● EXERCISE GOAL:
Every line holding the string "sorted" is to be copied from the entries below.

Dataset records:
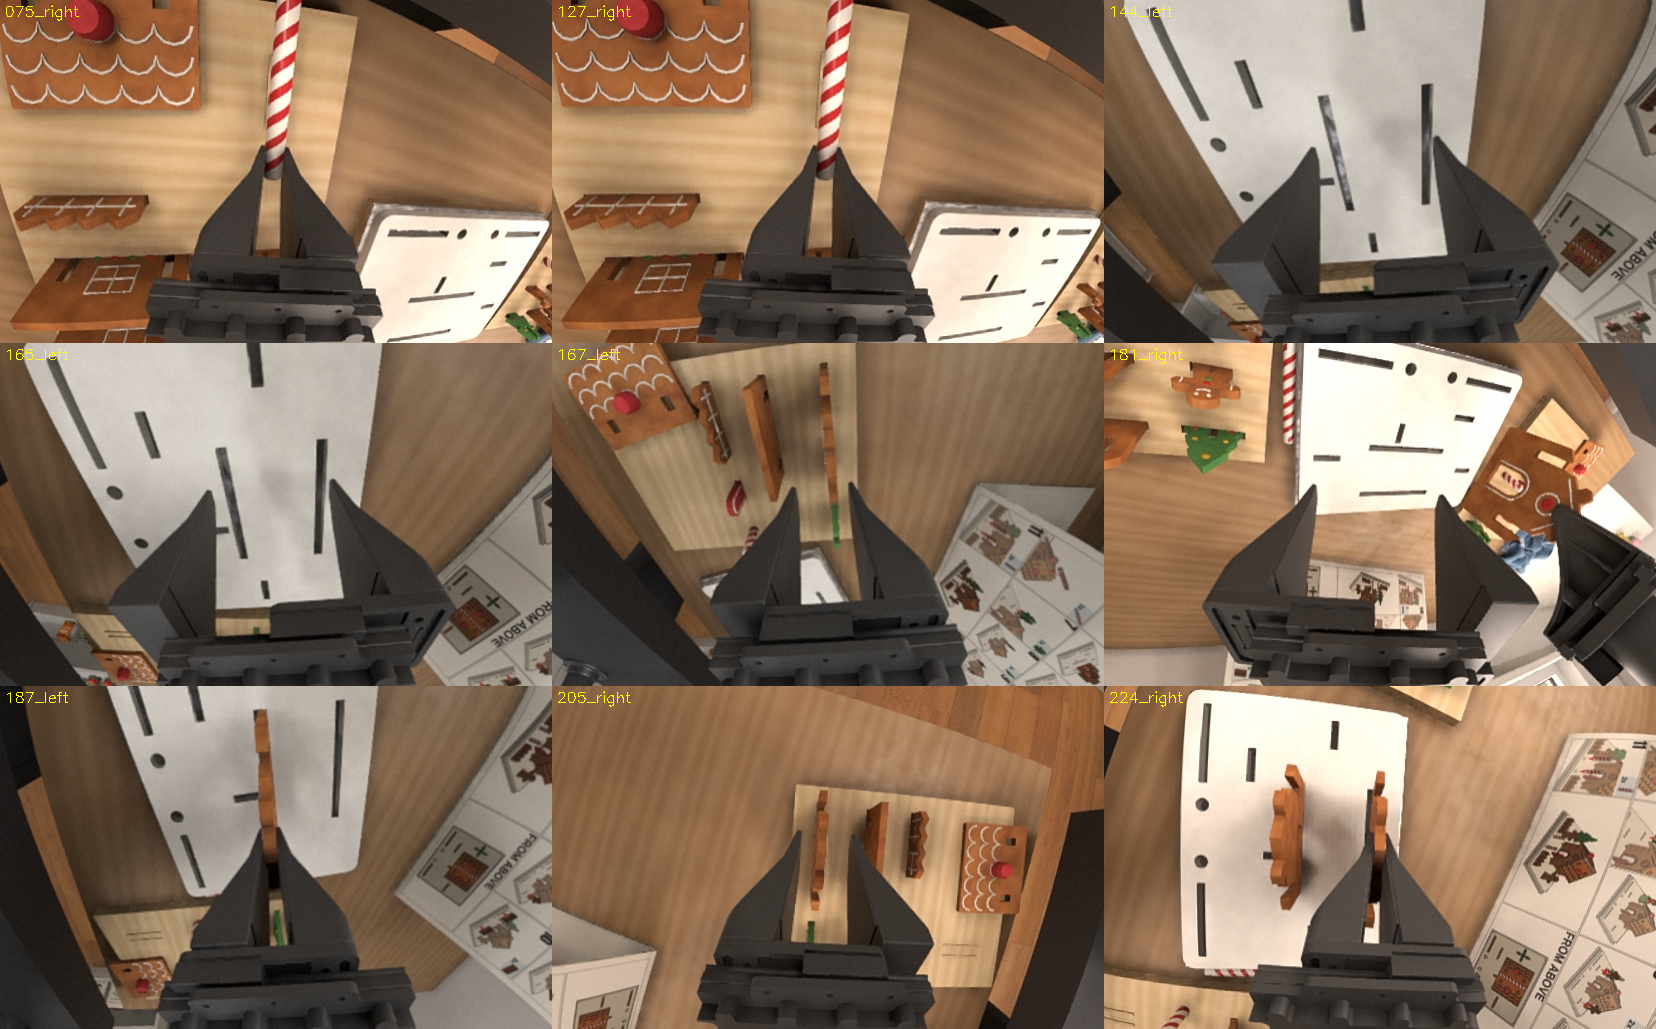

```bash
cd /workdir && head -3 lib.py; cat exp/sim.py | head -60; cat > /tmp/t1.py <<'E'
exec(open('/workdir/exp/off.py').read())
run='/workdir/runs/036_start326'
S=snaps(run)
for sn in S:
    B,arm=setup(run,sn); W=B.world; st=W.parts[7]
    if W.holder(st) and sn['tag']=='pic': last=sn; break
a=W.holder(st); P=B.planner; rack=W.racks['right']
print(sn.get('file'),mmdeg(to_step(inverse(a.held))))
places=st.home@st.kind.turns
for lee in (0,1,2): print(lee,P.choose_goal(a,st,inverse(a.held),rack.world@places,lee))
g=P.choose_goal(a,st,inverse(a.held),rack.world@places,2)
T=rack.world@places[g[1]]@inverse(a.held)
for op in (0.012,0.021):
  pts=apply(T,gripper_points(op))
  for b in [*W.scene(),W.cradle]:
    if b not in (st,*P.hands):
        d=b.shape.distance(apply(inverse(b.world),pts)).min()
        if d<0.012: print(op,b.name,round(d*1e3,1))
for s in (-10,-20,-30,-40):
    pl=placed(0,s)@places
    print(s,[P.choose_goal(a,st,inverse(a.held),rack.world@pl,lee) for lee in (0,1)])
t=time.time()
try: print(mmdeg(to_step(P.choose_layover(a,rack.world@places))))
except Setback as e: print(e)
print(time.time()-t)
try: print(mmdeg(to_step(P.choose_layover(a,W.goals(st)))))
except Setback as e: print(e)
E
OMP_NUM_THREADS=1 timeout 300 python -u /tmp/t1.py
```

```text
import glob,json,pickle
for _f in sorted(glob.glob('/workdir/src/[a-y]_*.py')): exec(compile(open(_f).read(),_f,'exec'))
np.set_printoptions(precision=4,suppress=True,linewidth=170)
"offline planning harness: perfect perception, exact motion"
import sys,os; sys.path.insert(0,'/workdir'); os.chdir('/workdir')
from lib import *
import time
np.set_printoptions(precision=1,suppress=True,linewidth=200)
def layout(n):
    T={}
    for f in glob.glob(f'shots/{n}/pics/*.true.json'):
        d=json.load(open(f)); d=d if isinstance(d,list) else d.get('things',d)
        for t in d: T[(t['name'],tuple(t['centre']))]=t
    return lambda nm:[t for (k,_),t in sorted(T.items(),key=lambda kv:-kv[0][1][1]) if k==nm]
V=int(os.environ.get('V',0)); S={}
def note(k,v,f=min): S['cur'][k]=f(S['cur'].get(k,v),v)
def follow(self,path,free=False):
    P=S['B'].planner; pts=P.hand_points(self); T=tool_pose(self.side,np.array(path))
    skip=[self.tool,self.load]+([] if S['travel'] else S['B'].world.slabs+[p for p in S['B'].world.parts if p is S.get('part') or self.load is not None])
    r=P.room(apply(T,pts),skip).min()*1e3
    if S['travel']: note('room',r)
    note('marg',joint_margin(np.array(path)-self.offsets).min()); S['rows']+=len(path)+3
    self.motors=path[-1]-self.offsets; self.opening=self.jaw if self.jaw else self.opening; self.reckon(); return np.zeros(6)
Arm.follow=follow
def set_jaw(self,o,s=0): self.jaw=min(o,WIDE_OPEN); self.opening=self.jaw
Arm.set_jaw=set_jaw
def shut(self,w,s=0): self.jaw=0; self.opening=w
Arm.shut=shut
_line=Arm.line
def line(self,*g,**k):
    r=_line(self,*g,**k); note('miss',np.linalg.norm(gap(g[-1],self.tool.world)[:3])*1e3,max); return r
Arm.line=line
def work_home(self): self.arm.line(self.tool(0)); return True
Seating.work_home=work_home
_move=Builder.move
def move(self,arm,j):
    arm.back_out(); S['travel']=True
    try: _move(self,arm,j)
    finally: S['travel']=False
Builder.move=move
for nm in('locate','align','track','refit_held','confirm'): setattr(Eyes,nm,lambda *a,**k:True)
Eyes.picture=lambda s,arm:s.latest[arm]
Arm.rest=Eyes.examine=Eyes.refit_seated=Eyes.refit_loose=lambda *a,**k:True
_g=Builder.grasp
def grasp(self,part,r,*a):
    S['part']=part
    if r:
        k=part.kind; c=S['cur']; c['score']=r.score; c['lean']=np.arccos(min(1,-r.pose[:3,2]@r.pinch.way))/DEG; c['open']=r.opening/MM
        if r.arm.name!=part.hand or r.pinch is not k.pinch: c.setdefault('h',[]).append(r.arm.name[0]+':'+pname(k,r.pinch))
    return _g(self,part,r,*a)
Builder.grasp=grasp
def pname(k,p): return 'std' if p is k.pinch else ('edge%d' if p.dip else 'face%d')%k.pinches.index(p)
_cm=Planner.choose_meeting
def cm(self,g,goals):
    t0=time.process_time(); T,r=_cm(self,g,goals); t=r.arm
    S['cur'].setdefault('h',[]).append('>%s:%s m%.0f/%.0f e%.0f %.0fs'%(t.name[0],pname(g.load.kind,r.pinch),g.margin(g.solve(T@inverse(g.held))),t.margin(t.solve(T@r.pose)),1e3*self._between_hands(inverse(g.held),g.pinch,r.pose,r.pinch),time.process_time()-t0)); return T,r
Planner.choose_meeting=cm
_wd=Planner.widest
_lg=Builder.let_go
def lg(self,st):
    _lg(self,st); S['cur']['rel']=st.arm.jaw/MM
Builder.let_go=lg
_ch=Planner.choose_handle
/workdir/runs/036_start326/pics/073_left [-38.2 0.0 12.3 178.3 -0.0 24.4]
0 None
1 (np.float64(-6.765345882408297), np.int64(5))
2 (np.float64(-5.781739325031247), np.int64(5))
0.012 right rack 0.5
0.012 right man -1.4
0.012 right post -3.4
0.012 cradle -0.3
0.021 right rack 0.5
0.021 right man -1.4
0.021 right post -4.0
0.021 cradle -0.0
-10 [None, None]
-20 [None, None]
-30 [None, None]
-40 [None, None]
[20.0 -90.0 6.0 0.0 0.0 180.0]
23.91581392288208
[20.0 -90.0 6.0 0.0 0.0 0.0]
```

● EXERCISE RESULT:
for _f in sorted(glob.glob('/workdir/src/[a-y]_*.py')): exec(compile(open(_f).read(),_f,'exec'))
    return lambda nm:[t for (k,_),t in sorted(T.items(),key=lambda kv:-kv[0][1][1]) if k==nm]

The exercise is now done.